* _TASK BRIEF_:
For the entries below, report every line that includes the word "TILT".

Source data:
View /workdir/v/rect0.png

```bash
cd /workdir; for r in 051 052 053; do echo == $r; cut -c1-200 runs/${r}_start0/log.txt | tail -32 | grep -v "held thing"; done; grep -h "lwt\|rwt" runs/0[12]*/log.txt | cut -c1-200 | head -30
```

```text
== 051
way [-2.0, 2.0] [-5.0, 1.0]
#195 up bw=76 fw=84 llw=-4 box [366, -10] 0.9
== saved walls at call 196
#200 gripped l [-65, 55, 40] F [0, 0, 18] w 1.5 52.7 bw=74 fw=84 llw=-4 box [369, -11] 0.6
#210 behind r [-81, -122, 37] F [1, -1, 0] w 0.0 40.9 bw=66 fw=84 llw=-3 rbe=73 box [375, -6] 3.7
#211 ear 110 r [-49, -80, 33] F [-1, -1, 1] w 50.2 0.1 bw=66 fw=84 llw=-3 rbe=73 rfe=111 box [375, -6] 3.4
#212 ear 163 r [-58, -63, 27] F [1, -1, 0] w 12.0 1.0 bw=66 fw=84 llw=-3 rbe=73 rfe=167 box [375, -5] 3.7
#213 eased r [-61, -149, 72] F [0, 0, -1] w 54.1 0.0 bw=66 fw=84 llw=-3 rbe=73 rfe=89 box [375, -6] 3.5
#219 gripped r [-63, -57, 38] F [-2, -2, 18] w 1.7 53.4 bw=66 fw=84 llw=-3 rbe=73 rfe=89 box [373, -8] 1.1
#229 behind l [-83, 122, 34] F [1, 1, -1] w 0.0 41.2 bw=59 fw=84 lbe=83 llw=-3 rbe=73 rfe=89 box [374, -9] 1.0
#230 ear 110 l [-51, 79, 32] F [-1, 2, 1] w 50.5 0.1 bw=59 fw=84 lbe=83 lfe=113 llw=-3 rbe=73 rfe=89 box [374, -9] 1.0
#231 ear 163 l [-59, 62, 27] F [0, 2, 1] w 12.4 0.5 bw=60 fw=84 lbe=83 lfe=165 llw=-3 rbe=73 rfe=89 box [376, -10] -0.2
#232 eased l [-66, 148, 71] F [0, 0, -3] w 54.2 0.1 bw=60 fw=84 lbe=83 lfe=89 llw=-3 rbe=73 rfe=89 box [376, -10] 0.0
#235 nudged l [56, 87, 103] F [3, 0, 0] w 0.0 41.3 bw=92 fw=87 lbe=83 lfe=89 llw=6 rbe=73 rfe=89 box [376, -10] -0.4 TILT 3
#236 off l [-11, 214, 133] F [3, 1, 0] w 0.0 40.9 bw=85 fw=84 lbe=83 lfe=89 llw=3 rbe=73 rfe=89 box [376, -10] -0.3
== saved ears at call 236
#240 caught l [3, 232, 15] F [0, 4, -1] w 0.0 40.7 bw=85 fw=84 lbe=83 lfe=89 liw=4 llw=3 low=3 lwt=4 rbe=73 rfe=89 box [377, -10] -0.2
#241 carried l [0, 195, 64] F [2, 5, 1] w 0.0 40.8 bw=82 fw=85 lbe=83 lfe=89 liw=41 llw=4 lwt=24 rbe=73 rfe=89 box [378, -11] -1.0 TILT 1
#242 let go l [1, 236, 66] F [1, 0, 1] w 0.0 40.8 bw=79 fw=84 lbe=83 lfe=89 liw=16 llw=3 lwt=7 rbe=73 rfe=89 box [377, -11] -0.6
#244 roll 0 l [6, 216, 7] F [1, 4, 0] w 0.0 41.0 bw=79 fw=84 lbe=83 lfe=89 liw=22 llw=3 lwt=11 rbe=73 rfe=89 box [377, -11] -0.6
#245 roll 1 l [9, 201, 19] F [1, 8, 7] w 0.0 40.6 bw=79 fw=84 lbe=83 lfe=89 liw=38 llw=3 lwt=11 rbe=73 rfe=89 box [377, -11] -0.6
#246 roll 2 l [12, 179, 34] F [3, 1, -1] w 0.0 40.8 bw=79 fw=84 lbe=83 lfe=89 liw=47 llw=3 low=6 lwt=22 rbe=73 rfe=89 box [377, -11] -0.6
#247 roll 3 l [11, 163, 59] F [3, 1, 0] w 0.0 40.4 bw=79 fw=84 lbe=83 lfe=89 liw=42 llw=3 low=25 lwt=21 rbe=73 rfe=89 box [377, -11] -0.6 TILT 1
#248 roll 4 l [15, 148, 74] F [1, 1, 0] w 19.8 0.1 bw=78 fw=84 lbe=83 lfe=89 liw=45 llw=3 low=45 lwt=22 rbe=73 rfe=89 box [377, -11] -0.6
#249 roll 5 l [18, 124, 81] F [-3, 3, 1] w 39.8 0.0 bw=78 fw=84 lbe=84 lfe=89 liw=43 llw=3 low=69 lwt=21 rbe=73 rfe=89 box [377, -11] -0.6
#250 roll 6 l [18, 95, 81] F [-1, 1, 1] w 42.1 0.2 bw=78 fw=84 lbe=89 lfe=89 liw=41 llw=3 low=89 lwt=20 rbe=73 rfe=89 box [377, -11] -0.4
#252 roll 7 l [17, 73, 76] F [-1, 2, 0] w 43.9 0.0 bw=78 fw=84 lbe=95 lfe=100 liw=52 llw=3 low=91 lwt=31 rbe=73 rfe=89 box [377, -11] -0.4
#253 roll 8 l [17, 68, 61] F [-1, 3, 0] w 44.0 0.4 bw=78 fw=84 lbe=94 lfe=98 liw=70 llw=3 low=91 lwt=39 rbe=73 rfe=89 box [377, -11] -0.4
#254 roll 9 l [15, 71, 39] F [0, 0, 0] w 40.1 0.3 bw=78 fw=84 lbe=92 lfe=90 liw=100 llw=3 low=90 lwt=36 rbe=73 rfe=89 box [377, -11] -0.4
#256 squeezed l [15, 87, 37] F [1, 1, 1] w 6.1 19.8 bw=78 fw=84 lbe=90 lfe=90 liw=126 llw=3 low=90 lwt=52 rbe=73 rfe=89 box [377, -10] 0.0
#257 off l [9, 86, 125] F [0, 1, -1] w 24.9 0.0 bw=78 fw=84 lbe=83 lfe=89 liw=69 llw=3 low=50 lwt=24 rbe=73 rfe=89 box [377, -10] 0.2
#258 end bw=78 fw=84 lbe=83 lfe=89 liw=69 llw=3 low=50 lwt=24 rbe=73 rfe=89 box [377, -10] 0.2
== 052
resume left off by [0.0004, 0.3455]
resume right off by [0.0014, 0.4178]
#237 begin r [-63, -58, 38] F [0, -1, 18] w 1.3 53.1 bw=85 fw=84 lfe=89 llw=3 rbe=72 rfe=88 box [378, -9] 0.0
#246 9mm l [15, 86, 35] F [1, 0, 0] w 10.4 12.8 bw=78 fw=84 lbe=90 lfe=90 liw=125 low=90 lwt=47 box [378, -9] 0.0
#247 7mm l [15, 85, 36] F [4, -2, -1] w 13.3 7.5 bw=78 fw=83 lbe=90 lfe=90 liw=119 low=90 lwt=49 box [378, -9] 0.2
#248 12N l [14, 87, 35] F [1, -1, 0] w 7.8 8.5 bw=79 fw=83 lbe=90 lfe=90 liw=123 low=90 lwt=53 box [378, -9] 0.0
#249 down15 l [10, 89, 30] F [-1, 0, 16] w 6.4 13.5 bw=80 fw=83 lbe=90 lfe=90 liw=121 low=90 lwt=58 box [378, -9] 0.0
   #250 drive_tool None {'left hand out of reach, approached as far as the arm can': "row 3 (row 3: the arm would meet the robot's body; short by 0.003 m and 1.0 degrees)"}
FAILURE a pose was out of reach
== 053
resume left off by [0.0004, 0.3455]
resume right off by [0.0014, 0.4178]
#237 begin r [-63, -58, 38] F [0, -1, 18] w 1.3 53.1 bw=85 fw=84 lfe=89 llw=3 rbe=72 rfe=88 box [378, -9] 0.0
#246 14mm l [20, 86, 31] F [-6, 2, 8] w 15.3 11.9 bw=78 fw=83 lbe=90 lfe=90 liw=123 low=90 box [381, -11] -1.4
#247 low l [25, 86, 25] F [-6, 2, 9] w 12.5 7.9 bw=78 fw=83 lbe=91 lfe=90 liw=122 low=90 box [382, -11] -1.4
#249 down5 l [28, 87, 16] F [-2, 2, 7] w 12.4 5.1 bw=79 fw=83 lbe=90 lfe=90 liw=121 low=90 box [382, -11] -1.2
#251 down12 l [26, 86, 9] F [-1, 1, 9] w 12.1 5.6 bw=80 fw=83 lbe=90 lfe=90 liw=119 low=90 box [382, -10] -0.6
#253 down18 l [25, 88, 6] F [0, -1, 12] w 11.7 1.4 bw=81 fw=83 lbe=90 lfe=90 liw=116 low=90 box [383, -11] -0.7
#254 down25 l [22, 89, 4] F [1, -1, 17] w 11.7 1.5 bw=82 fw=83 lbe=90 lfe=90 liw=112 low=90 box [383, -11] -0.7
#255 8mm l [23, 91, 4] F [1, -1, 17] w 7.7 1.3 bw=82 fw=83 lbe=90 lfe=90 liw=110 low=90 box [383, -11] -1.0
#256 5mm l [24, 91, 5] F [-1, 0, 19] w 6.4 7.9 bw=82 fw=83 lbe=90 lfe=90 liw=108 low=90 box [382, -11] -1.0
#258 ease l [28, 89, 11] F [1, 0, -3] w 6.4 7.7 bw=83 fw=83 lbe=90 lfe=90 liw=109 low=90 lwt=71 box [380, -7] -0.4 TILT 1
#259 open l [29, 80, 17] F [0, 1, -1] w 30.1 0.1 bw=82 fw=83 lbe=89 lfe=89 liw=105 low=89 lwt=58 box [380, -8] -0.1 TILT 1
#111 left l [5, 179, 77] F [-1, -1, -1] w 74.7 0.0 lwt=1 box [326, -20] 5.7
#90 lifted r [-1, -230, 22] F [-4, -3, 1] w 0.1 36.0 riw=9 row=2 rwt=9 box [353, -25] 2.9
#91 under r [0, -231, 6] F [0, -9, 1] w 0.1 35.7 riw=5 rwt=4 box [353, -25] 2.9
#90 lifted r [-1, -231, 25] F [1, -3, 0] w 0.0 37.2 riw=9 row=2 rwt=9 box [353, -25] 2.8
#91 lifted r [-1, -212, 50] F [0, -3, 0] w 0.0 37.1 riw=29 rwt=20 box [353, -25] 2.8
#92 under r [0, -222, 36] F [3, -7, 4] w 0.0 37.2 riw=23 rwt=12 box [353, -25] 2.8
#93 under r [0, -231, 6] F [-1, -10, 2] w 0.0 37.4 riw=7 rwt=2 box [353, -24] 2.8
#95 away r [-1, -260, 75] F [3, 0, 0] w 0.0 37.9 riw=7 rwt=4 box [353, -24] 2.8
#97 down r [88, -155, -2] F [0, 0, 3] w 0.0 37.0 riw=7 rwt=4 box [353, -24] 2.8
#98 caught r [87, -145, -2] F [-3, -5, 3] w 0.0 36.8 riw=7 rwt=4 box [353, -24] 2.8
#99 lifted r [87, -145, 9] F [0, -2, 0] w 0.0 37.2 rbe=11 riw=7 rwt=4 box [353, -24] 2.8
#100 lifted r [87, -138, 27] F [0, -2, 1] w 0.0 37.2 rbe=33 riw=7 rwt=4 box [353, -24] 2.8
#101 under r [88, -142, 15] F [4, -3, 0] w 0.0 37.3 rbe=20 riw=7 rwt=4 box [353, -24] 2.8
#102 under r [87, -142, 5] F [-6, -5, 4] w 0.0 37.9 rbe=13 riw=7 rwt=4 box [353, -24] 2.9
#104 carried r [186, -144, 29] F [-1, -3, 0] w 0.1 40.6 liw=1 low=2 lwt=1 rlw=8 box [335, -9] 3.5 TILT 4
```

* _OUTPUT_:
#235 nudged l [56, 87, 103] F [3, 0, 0] w 0.0 41.3 bw=92 fw=87 lbe=83 lfe=89 llw=6 rbe=73 rfe=89 box [376, -10] -0.4 TILT 3
#241 carried l [0, 195, 64] F [2, 5, 1] w 0.0 40.8 bw=82 fw=85 lbe=83 lfe=89 liw=41 llw=4 lwt=24 rbe=73 rfe=89 box [378, -11] -1.0 TILT 1
#247 roll 3 l [11, 163, 59] F [3, 1, 0] w 0.0 40.4 bw=79 fw=84 lbe=83 lfe=89 liw=42 llw=3 low=25 lwt=21 rbe=73 rfe=89 box [377, -11] -0.6 TILT 1
#258 ease l [28, 89, 11] F [1, 0, -3] w 6.4 7.7 bw=83 fw=83 lbe=90 lfe=90 liw=109 low=90 lwt=71 box [380, -7] -0.4 TILT 1
#259 open l [29, 80, 17] F [0, 1, -1] w 30.1 0.1 bw=82 fw=83 lbe=89 lfe=89 liw=105 low=89 lwt=58 box [380, -8] -0.1 TILT 1
#104 carried r [186, -144, 29] F [-1, -3, 0] w 0.1 40.6 liw=1 low=2 lwt=1 rlw=8 box [335, -9] 3.5 TILT 4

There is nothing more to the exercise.